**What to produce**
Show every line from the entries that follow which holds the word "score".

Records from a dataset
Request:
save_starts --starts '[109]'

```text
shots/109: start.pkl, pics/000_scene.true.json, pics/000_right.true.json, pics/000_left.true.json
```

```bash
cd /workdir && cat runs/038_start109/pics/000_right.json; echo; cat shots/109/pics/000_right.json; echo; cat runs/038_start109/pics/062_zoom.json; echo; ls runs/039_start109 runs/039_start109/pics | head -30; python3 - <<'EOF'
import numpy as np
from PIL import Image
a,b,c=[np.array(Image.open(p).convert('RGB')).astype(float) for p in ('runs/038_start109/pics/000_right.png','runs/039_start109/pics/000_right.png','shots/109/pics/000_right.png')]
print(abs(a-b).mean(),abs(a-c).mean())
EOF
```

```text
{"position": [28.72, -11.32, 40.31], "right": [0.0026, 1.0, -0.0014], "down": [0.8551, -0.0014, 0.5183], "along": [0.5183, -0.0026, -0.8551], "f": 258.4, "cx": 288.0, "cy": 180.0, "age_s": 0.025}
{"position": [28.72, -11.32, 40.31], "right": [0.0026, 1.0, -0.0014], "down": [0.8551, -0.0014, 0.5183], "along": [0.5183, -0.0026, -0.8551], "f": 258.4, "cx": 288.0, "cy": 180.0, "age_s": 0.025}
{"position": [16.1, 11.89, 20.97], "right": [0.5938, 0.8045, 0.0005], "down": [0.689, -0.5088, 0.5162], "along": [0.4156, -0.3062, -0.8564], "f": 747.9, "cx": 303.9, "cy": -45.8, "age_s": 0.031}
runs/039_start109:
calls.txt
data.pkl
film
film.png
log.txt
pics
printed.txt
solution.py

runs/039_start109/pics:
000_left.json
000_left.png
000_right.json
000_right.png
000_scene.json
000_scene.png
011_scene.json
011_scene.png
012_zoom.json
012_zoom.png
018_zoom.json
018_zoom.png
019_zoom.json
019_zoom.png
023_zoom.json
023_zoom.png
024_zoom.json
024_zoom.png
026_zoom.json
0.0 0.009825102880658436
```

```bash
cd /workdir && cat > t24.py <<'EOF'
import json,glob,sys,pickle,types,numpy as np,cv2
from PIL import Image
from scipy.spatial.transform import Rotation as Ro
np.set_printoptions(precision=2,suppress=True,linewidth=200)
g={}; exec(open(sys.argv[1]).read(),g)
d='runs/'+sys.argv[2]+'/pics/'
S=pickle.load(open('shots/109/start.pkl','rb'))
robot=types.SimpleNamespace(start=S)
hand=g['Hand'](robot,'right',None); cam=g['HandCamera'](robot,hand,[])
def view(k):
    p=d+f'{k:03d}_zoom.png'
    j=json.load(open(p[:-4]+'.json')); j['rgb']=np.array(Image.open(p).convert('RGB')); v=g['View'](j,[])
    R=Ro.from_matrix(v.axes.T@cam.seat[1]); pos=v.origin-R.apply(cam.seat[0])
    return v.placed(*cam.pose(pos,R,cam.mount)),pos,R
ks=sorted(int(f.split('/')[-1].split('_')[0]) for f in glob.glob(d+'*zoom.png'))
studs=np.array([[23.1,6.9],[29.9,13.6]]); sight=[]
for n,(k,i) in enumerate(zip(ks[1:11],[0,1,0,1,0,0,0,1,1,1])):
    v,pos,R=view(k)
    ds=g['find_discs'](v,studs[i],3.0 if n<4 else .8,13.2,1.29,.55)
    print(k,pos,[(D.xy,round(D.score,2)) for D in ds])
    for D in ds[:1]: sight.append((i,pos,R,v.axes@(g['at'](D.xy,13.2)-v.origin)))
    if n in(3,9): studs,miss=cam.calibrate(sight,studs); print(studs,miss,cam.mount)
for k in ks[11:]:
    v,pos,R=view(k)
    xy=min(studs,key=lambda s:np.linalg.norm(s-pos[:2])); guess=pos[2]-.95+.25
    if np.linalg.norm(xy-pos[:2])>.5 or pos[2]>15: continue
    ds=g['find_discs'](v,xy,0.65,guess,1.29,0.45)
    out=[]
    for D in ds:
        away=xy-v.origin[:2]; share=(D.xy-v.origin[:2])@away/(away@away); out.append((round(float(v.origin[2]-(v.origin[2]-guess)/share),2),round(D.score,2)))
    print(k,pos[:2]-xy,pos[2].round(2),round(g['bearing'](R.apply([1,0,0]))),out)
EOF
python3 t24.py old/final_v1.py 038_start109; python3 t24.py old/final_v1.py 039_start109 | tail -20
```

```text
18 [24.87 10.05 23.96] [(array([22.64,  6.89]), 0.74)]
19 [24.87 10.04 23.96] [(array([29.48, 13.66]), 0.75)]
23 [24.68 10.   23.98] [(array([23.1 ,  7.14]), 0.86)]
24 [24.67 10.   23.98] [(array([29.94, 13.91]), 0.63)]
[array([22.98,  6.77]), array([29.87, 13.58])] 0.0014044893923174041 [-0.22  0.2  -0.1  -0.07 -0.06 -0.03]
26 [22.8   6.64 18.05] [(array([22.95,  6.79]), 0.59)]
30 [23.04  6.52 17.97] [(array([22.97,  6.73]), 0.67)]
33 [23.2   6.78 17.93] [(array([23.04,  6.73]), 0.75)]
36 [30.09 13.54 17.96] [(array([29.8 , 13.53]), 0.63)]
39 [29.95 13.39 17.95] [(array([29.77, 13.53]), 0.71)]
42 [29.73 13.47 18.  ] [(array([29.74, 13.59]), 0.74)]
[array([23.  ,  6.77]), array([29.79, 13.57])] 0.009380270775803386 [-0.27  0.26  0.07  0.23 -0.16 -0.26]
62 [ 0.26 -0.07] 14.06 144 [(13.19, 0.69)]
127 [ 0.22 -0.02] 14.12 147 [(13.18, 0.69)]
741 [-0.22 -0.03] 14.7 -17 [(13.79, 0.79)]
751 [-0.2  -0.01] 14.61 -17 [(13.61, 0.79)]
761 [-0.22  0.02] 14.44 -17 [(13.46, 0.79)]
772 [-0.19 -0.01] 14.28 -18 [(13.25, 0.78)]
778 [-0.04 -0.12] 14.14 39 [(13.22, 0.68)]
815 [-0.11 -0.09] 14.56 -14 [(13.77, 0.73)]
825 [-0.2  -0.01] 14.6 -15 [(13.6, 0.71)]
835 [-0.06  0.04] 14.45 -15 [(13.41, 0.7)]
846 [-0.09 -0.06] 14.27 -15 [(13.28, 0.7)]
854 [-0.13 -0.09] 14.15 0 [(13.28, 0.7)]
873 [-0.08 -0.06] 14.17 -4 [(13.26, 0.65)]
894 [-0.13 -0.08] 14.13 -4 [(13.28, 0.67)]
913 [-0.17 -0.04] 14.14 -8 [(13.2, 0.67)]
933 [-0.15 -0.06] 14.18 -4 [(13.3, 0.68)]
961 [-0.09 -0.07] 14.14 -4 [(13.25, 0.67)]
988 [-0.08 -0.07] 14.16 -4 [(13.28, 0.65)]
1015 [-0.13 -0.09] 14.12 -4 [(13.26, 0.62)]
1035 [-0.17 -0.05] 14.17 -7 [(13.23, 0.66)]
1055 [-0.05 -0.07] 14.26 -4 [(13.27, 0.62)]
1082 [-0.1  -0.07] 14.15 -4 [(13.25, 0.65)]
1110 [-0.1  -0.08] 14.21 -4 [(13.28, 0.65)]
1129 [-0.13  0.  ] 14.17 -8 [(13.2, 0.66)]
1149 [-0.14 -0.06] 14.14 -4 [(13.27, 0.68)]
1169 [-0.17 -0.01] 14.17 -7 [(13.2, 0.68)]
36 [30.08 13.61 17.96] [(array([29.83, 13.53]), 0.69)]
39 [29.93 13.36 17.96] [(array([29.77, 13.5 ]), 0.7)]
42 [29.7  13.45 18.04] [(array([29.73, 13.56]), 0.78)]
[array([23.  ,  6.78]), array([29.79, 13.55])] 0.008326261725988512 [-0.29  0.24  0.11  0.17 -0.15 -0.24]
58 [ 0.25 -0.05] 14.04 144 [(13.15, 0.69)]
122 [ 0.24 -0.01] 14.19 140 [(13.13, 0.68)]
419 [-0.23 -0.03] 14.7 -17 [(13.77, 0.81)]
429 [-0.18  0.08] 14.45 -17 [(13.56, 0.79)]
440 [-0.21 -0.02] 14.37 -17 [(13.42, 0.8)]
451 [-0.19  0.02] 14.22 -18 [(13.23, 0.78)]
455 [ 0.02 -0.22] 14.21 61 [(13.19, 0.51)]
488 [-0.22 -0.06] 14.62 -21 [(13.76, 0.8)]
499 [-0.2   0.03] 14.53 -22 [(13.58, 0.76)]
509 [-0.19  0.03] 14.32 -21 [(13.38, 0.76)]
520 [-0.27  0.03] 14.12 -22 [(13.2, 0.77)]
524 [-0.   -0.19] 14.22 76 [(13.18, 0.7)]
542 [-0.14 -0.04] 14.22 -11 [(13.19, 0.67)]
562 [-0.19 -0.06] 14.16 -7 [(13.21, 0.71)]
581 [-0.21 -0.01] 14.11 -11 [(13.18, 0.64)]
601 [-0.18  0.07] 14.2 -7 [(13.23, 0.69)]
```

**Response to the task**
    print(k,pos,[(D.xy,round(D.score,2)) for D in ds])
        away=xy-v.origin[:2]; share=(D.xy-v.origin[:2])@away/(away@away); out.append((round(float(v.origin[2]-(v.origin[2]-guess)/share),2),round(D.score,2)))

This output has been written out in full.